Proof of nothing. You are, again, being purposely difficult.

The ++ operator increments its operand by 1, by definition. The
question is, 1 what? In the case of:

long int *x = some_value;
x ++;

it advances it by 1 long int object, i.e., causes it to point to the
next adjacent long int object in memory, assuming that such an object
exists; it can also legally point just past the end of an array.

long int i[1], *p = i, *q = &i[1];

Note that evaluating &i[1] is ok, and equivalent to i+1, but only
because of a special-case rule; see C99 6.5.3.2p3.

Yes, because of the way pointer subtraction is defined.

And the following:

int main() {
long int i[1], *p = i, *q = &i[1];
printf("%u\n",p++);
printf("%u\n",p++);
printf("%u\n", (int)(p - q));

}

The first printf gives me:

3214862936

And the second:

3214862940

Now, that is 4. On my machine.

You're using "%u" to print pointer values. Surely you know that
invokes undefined behavior, and I know of common real-world systems
where it won't work (e.g., where int is 32 bits and pointers are 64
bits). You're also using "%u" to print an int value; if you had
written
printf("%u\n", (unsigned)(p - q));
that wouldn't be no problem. (Actually printing a non-negative int
value using %u is probably ok, due to another special-case rule, but
there's no point in taking advantage of that fact.) Finally, p starts
as a pointer to the first and only element of a 1-element array. You
increment it twice, causing it to point *past* the end of the array.
Yet another instance of undefined behavior that happens to "work" on
your system -- and it wasn't even necessary to demonstrate your point.

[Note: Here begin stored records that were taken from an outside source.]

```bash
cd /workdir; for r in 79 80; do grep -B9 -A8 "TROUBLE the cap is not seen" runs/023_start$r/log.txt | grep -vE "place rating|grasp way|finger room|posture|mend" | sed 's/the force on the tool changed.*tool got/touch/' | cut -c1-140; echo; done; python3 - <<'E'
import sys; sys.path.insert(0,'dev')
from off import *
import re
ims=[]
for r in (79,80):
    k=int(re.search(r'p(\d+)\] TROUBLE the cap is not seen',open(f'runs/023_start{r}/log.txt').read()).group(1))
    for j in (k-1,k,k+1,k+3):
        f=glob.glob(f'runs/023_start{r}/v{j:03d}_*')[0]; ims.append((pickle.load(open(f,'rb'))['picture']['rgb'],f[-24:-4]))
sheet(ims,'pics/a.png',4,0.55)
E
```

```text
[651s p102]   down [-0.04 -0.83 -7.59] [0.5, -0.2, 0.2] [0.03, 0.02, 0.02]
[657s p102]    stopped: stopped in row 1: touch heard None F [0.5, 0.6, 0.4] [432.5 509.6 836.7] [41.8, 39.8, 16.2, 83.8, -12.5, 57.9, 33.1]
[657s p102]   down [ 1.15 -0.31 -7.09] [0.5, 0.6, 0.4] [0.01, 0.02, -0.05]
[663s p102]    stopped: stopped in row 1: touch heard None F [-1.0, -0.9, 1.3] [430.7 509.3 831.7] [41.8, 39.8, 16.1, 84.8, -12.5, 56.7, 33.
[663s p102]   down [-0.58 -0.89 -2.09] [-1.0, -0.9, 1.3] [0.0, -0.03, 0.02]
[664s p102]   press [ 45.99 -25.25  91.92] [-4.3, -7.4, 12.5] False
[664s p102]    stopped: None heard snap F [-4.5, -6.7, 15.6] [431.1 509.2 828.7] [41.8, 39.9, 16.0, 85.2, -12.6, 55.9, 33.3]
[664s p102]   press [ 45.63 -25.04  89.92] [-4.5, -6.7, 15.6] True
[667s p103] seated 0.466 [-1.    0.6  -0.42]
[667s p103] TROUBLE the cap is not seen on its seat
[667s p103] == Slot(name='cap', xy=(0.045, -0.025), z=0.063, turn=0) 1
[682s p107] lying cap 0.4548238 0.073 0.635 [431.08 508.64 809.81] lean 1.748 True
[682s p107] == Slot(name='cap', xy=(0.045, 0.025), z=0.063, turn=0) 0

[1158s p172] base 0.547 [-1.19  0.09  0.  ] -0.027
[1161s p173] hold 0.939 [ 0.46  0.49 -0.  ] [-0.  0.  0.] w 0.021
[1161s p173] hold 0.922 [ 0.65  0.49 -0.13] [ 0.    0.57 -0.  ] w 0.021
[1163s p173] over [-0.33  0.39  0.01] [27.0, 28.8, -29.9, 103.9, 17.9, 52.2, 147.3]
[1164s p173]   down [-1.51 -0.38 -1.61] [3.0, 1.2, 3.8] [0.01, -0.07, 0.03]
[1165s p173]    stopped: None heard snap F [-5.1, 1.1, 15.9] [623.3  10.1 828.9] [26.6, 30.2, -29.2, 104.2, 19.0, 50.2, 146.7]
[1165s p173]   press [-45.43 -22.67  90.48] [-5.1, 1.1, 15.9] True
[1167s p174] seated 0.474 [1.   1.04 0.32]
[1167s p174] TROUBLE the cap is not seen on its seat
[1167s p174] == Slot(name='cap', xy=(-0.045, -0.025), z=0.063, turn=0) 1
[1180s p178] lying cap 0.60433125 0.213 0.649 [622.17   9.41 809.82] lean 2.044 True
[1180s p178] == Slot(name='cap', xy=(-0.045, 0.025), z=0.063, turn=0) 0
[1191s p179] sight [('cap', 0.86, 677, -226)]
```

You're making unwarranted (though commonly valid) assumptions about
pointer representations and conversions. This program:

#include <stdio.h>
int main(void)
{
long array[10];
long *p = &array[0];
long *q = &array[1];
printf("%d %d %d\n",
(int)sizeof(long), (int)(q - p), (int)q - (int)p);
return 0;
}

will typically print "4 1 4" on a system where sizeof(long)==4. I've
worked on a real-world system where it would print "8 1 1" due to a
rather unusual pointer representation.

And the thing is, all this undefined behavior wasn't even necessary to
demonstrate your point. Here's a portable program (with
implementation-defined but not undefined behavior) that illustrates
what you're trying to talk about:

#include <stdio.h>
#include <assert.h>
int main(void)
{
long array[10];
long *p = &array[0];
long *q = &array[1];
int diff = q - p;
int byte_diff = (char*)q - (char*)p;
printf("p = %p\n", (void*)p);
printf("q = %p\n", (void*)q);
printf("sizeof(long) = %d\n", (int)sizeof(long));
printf("diff = %d\n", diff);
printf("byte_diff = %d\n", byte_diff);
assert(diff == 1);
assert(byte_diff == sizeof(long));
return 0;
}

On my system, I get:

p = 0xbfce19ac
q = 0xbfce19b0
sizeof(long) = 4
diff = 1
byte_diff = 4

And here's the point:

p++ increments p by 1. If p is a long*, this means that it advances
the memory location to which it points by 1 long, or by sizeof(long)
bytes.

 

[Ben Pfaff]

You have two options, do it portably, or do it with an extension, with
absolutely no loss in efficiency or size, and you advice to choose the
extension.

I admit that, occasionally, I've used pointer arithmetic on void
* in cases where GCC is the only compiler that matters. (Code
inside the Linux kernel is one example.) The nice thing about
doing it that way is that it avoids having to insert additional
casts, which are ugly.

I wouldn't do it in a place where portability matters.

 

[jameskuyper]

Even if it wasnt initialised it would be incremented by something.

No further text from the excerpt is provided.